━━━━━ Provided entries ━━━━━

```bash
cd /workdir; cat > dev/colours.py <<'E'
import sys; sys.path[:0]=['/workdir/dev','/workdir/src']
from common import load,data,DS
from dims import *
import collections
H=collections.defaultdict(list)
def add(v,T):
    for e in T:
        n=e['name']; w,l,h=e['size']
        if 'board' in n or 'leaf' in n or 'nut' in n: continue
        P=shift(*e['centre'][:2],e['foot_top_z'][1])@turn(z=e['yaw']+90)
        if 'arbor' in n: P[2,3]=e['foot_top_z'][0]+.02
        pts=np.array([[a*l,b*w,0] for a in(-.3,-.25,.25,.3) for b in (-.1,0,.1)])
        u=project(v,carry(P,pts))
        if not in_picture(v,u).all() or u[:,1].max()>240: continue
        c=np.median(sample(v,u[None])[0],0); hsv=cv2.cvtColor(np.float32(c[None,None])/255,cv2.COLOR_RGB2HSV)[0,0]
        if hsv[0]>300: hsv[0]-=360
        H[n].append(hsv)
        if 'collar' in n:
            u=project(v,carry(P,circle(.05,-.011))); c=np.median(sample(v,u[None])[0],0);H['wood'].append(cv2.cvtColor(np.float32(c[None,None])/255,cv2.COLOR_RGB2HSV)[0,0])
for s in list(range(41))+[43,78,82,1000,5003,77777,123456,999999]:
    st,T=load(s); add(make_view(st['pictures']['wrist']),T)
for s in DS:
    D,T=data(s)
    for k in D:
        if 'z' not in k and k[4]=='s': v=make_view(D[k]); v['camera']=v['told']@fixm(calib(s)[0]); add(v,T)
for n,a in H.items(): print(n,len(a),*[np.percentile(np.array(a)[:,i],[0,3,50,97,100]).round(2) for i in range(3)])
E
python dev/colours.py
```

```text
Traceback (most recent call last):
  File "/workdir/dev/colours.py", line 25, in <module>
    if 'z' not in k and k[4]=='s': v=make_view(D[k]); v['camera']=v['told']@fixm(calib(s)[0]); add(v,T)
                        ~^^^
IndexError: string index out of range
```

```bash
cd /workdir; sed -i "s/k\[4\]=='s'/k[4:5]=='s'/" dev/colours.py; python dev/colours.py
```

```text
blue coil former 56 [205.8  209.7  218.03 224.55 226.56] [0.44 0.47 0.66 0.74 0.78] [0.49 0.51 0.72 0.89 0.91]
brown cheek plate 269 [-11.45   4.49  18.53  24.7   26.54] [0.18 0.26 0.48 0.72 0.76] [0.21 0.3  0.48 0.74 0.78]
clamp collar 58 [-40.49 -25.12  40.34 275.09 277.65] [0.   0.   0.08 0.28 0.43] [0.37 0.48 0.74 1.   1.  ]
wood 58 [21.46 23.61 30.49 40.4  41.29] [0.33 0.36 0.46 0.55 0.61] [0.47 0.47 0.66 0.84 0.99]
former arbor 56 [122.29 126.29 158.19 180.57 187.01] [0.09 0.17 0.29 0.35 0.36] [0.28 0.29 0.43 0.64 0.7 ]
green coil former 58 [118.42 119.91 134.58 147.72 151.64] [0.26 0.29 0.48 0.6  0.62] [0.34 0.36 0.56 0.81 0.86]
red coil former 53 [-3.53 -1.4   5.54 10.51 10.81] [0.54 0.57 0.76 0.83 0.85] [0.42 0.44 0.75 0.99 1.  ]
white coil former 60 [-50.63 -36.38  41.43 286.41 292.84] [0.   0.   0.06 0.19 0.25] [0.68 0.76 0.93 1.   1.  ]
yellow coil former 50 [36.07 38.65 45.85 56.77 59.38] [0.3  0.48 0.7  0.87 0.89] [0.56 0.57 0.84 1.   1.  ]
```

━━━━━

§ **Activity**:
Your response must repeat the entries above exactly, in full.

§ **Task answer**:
```bash
cd /workdir; cat > dev/colours.py <<'E'
import sys; sys.path[:0]=['/workdir/dev','/workdir/src']
from common import load,data,DS
from dims import *
import collections
H=collections.defaultdict(list)
def add(v,T):
    for e in T:
        n=e['name']; w,l,h=e['size']
        if 'board' in n or 'leaf' in n or 'nut' in n: continue
        P=shift(*e['centre'][:2],e['foot_top_z'][1])@turn(z=e['yaw']+90)
        if 'arbor' in n: P[2,3]=e['foot_top_z'][0]+.02
        pts=np.array([[a*l,b*w,0] for a in(-.3,-.25,.25,.3) for b in (-.1,0,.1)])
        u=project(v,carry(P,pts))
        if not in_picture(v,u).all() or u[:,1].max()>240: continue
        c=np.median(sample(v,u[None])[0],0); hsv=cv2.cvtColor(np.float32(c[None,None])/255,cv2.COLOR_RGB2HSV)[0,0]
        if hsv[0]>300: hsv[0]-=360
        H[n].append(hsv)
        if 'collar' in n:
            u=project(v,carry(P,circle(.05,-.011))); c=np.median(sample(v,u[None])[0],0);H['wood'].append(cv2.cvtColor(np.float32(c[None,None])/255,cv2.COLOR_RGB2HSV)[0,0])
for s in list(range(41))+[43,78,82,1000,5003,77777,123456,999999]:
    st,T=load(s); add(make_view(st['pictures']['wrist']),T)
for s in DS:
    D,T=data(s)
    for k in D:
        if 'z' not in k and k[4]=='s': v=make_view(D[k]); v['camera']=v['told']@fixm(calib(s)[0]); add(v,T)
for n,a in H.items(): print(n,len(a),*[np.percentile(np.array(a)[:,i],[0,3,50,97,100]).round(2) for i in range(3)])
E
python dev/colours.py
```

```text
Traceback (most recent call last):
  File "/workdir/dev/colours.py", line 25, in <module>
    if 'z' not in k and k[4]=='s': v=make_view(D[k]); v['camera']=v['told']@fixm(calib(s)[0]); add(v,T)
                        ~^^^
IndexError: string index out of range
```

```bash
cd /workdir; sed -i "s/k\[4\]=='s'/k[4:5]=='s'/" dev/colours.py; python dev/colours.py
```

```text
blue coil former 56 [205.8  209.7  218.03 224.55 226.56] [0.44 0.47 0.66 0.74 0.78] [0.49 0.51 0.72 0.89 0.91]
brown cheek plate 269 [-11.45   4.49  18.53  24.7   26.54] [0.18 0.26 0.48 0.72 0.76] [0.21 0.3  0.48 0.74 0.78]
clamp collar 58 [-40.49 -25.12  40.34 275.09 277.65] [0.   0.   0.08 0.28 0.43] [0.37 0.48 0.74 1.   1.  ]
wood 58 [21.46 23.61 30.49 40.4  41.29] [0.33 0.36 0.46 0.55 0.61] [0.47 0.47 0.66 0.84 0.99]
former arbor 56 [122.29 126.29 158.19 180.57 187.01] [0.09 0.17 0.29 0.35 0.36] [0.28 0.29 0.43 0.64 0.7 ]
green coil former 58 [118.42 119.91 134.58 147.72 151.64] [0.26 0.29 0.48 0.6  0.62] [0.34 0.36 0.56 0.81 0.86]
red coil former 53 [-3.53 -1.4   5.54 10.51 10.81] [0.54 0.57 0.76 0.83 0.85] [0.42 0.44 0.75 0.99 1.  ]
white coil former 60 [-50.63 -36.38  41.43 286.41 292.84] [0.   0.   0.06 0.19 0.25] [0.68 0.76 0.93 1.   1.  ]
yellow coil former 50 [36.07 38.65 45.85 56.77 59.38] [0.3  0.48 0.7  0.87 0.89] [0.56 0.57 0.84 1.   1.  ]
```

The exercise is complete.